The Best (Investors) Prepare For The Worst

With all that is happening in the U.S. and the world today, I thought I’d share the views of noted economist, A. Gary Shilling.

Shilling’s known for calling it as he sees it. In his most recent INSIGHT newsletter Shilling sounds a note of strong pessimism, but thankfully also gives us some direction on how to position our portfolio for what he sees as a sluggish economy ahead.

Economic View

Shilling believes the economy is going to get much worse from here on out. In fact, he is pretty sure we’re headed for another recession in 2012 and perhaps another decade of flat GDP growth. The reasons he cites are high unemployment and federal deficits here at home, regional conflicts abroad, and increasing global unrest.

Shilling also lists nine well-formulated reasons to support his pessimism, but we won’t go into that here. Suffice it to say that his reasons do hold some merit.

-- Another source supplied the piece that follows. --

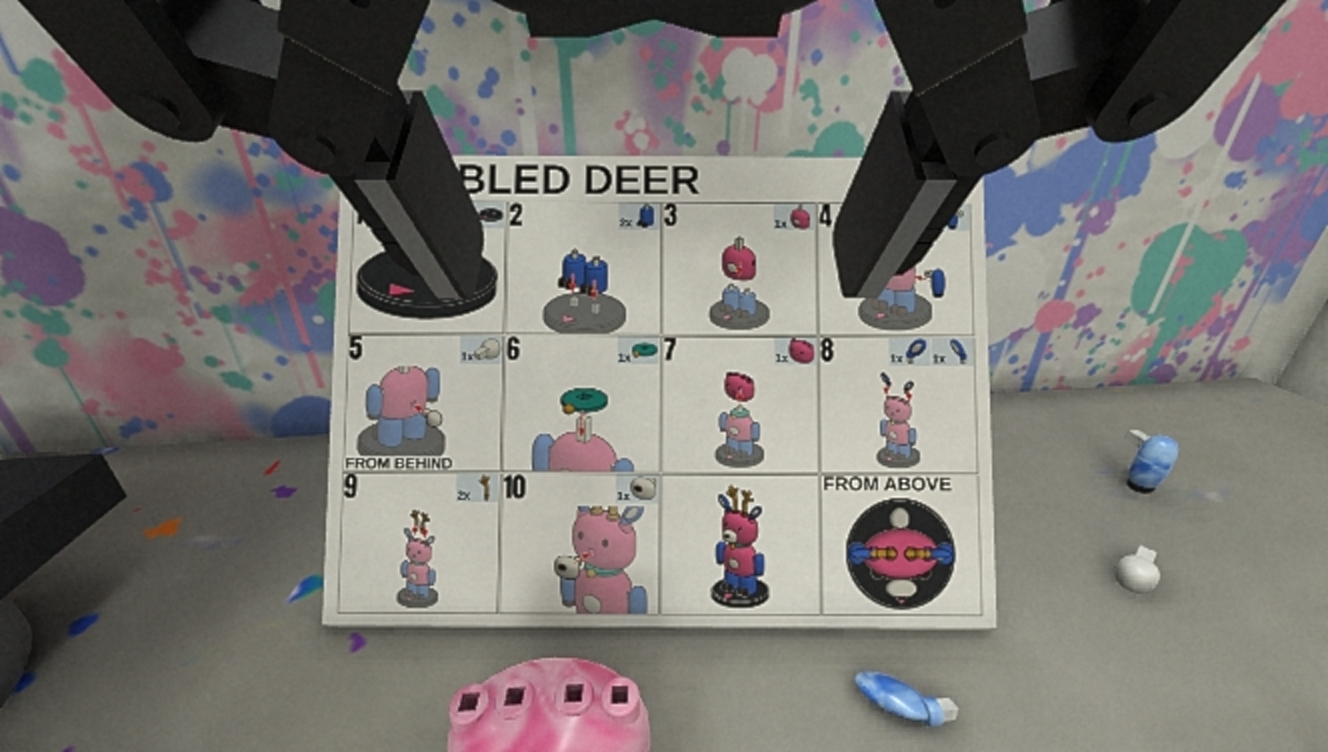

Shilling’s List – What To Sell

1. Sell U.S. Home Builders. Shilling believes this sector has over-binged, that home prices could still drop another 20%, and recommends selling home builder stocks if you own any.

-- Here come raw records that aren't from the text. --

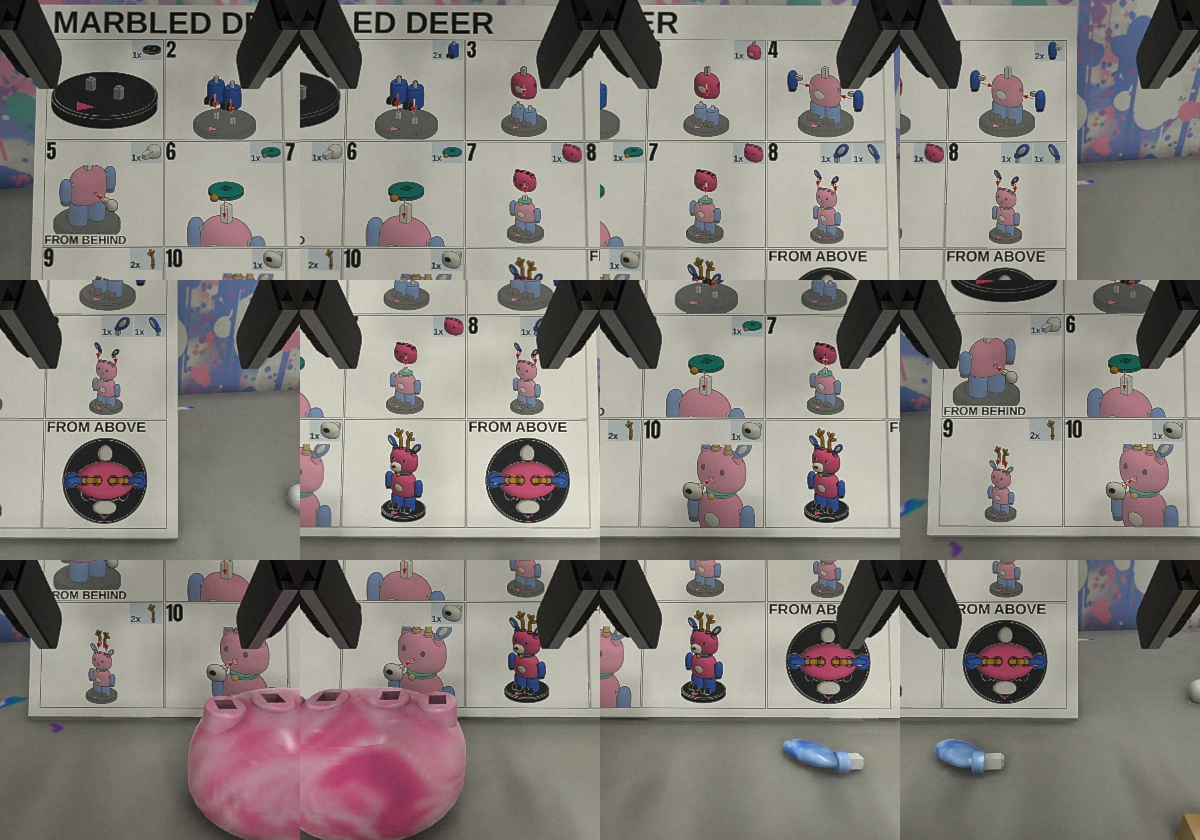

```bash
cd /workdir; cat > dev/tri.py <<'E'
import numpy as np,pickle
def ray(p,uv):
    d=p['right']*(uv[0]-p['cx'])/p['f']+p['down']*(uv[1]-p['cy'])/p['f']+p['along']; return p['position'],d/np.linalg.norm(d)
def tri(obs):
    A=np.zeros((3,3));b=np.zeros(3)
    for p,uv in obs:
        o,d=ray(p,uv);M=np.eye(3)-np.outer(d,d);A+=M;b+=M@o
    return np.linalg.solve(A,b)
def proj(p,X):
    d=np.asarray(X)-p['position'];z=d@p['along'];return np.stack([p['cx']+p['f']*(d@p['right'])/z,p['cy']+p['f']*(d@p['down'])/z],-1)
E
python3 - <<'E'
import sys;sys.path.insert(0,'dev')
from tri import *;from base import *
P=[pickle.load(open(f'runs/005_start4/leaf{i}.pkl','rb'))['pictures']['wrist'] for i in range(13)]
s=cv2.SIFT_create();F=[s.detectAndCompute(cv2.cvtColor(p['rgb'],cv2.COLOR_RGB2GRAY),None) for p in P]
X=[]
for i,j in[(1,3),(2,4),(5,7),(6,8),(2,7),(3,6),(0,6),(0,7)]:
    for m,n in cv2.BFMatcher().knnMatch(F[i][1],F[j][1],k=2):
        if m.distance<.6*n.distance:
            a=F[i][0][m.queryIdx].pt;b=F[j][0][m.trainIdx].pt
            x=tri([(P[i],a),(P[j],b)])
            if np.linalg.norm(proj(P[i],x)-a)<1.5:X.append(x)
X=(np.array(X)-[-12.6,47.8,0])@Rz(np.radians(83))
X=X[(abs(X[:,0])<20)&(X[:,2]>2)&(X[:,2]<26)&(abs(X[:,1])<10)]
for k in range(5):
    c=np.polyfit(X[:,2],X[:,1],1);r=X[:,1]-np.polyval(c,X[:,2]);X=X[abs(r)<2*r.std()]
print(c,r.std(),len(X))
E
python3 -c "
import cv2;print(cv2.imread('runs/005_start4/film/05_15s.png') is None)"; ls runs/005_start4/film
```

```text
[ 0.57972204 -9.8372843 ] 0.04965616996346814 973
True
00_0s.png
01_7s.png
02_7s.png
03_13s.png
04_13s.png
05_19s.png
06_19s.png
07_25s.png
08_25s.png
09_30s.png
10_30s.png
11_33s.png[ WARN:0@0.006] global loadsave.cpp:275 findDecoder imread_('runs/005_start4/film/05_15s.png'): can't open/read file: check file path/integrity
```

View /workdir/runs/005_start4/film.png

2. Sell Realty Investments. He urges real-estate investors (Steve: such as some of my listeners that have second homes and investment properties) to get out now before prices drop further and you’re stuck in a market with no liquidity.

3. Sell U.S. Bank Stocks. Shilling thinks regulatory uncertainty, gridlock in Congress, and underwater mortgage loans will weigh heavily on bank stocks.

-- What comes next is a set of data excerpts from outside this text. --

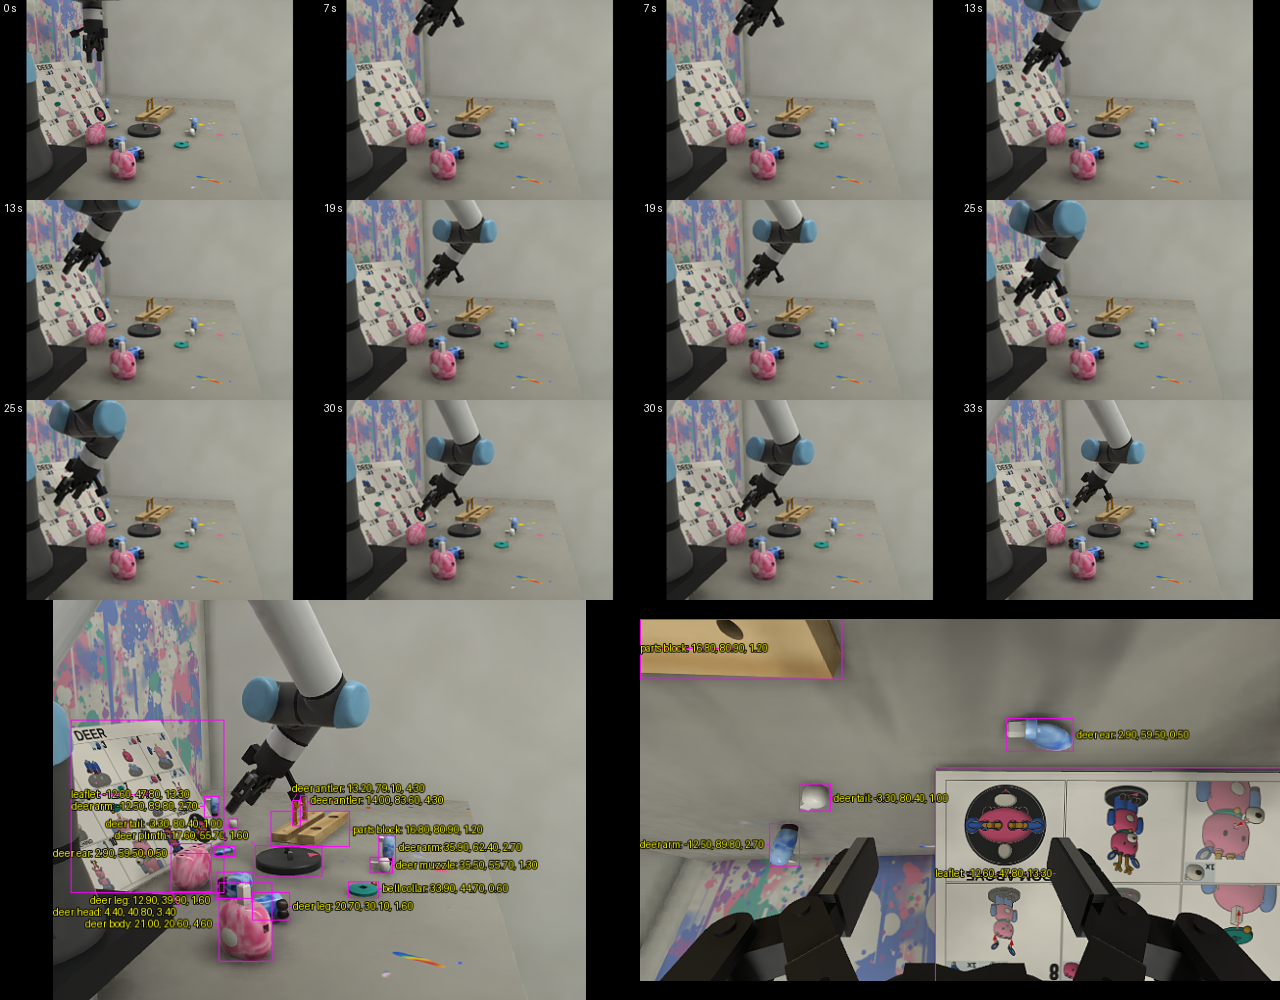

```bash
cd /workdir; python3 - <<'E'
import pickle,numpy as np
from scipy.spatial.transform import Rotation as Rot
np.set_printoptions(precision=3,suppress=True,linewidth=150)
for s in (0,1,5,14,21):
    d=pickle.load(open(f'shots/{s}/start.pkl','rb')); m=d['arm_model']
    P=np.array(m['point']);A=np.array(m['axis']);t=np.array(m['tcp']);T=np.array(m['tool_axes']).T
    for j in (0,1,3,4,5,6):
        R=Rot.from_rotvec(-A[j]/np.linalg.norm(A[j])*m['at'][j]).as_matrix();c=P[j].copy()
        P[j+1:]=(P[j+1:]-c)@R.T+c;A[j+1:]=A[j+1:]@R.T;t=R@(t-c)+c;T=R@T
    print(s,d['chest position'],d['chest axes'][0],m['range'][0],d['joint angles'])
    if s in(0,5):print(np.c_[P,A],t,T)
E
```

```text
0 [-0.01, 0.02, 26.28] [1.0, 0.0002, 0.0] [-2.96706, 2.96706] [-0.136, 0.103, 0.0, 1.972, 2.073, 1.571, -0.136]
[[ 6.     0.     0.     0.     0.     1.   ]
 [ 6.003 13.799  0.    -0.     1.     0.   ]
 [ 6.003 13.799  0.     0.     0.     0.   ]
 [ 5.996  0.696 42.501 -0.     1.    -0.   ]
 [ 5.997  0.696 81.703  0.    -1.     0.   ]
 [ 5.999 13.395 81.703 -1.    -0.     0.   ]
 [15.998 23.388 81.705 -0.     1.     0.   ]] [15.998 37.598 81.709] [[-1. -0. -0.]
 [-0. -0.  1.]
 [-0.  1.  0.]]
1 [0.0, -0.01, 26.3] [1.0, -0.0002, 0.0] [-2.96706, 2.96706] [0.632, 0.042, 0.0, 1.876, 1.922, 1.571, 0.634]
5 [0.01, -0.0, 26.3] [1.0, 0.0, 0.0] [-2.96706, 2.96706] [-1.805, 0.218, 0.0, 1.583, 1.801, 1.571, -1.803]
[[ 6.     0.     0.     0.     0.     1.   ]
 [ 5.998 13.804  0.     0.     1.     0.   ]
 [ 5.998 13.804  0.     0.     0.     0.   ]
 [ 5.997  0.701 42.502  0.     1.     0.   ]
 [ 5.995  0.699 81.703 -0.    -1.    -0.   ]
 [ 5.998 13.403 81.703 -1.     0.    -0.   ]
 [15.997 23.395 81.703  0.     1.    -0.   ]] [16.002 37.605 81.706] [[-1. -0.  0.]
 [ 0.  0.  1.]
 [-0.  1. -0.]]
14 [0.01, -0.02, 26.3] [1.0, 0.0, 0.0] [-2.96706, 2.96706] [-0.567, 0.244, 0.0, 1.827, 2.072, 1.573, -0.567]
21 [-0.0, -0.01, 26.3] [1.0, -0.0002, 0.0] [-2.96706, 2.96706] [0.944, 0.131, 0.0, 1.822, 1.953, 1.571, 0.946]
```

4. Sell Commodities. He believes commodity prices are bubbles that will soon pop because of sharply reduced demand in the weakened global economy he’s predicting. He also believes there’s far too much speculation in commodity prices that is removed from reality, and this cannot continue when fundamental demand drops.

5. Sell Emerging Markets’ Stocks. With low returns at home, U.S. and European money has driven up emerging markets’ stocks to unsustainable levels. He sees a correction coming as weak demand from U.S. and Europe grinds emerging economies to a stop, with China most at risk.

Okay – good to know and imbibe into our investment decision-making subconscious mind. Now let’s see what he wants us to buy.

Shilling’s List – What To Buy

1. Rental Apartments. Okay… so he’s negative on housing and thinks the American dream of homeownership has temporarily gone awry (Steve: remember – his thoughts, not mine) so he suggests investing in rental apartments because more Americans will be renting, on tighter budgets that favor apartments. (Steve: in the rest of the world, more people rent and live in apartments than own single-family homes.)

2. North American Energy. Very simply, with increasing conflicts in oil producing nations (many run by oppressive dictators or monarchs), America plans to reduce its dependence on foreign oil. And since America has a voracious appetite for energy, U.S. energy producers will do well over the long run.

3. Income-Producing Stocks. According to Shilling, the stock market’s gone nowhere over the past 12 years. So he recommends income stocks – utilities, drugs, telecom, preferred shares and the like. (Steve: I agree in that it’s important to have dividend stocks in your portfolio.)

4. Treasury Bonds. Despite all the naysayers, Shilling lays his trust in America. He thinks Treasurys will offer a safe-haven in what he sees as a coming deflationary storm.

5. The American Dollar. And he believes the American dollar will hold its value way better than most other currencies.

So, the good news here is that Shilling isn’t asking us to get out of stocks altogether. He’s just asking us to rebalance our portfolio to play it safe, should his forecast become reality.

Now remember, the list above only reflects one man’s views. So after you read this, please do not rush off to call your broker and execute these trades. Heed Shilling’s advice, talk to your financial advisor, and let your collective best judgment prevail.

If you want to act on nuggets of his advice that make sense for your portfolio then I suggest you use ETFs, futures or indexes that give you the upside while minimizing your downside.

Shilling paints a kind of worst-case scenario. In response, the best investors do not bury their heads in the sand but analyze such points of view – so they can ready themselves should calamity strike. The best also know that no one can predict with certainty what lies ahead. So they keep themselves informed but don’t get overly alarmed or influenced by any one.

So keep a balanced view and a cool head, and invest for the long run.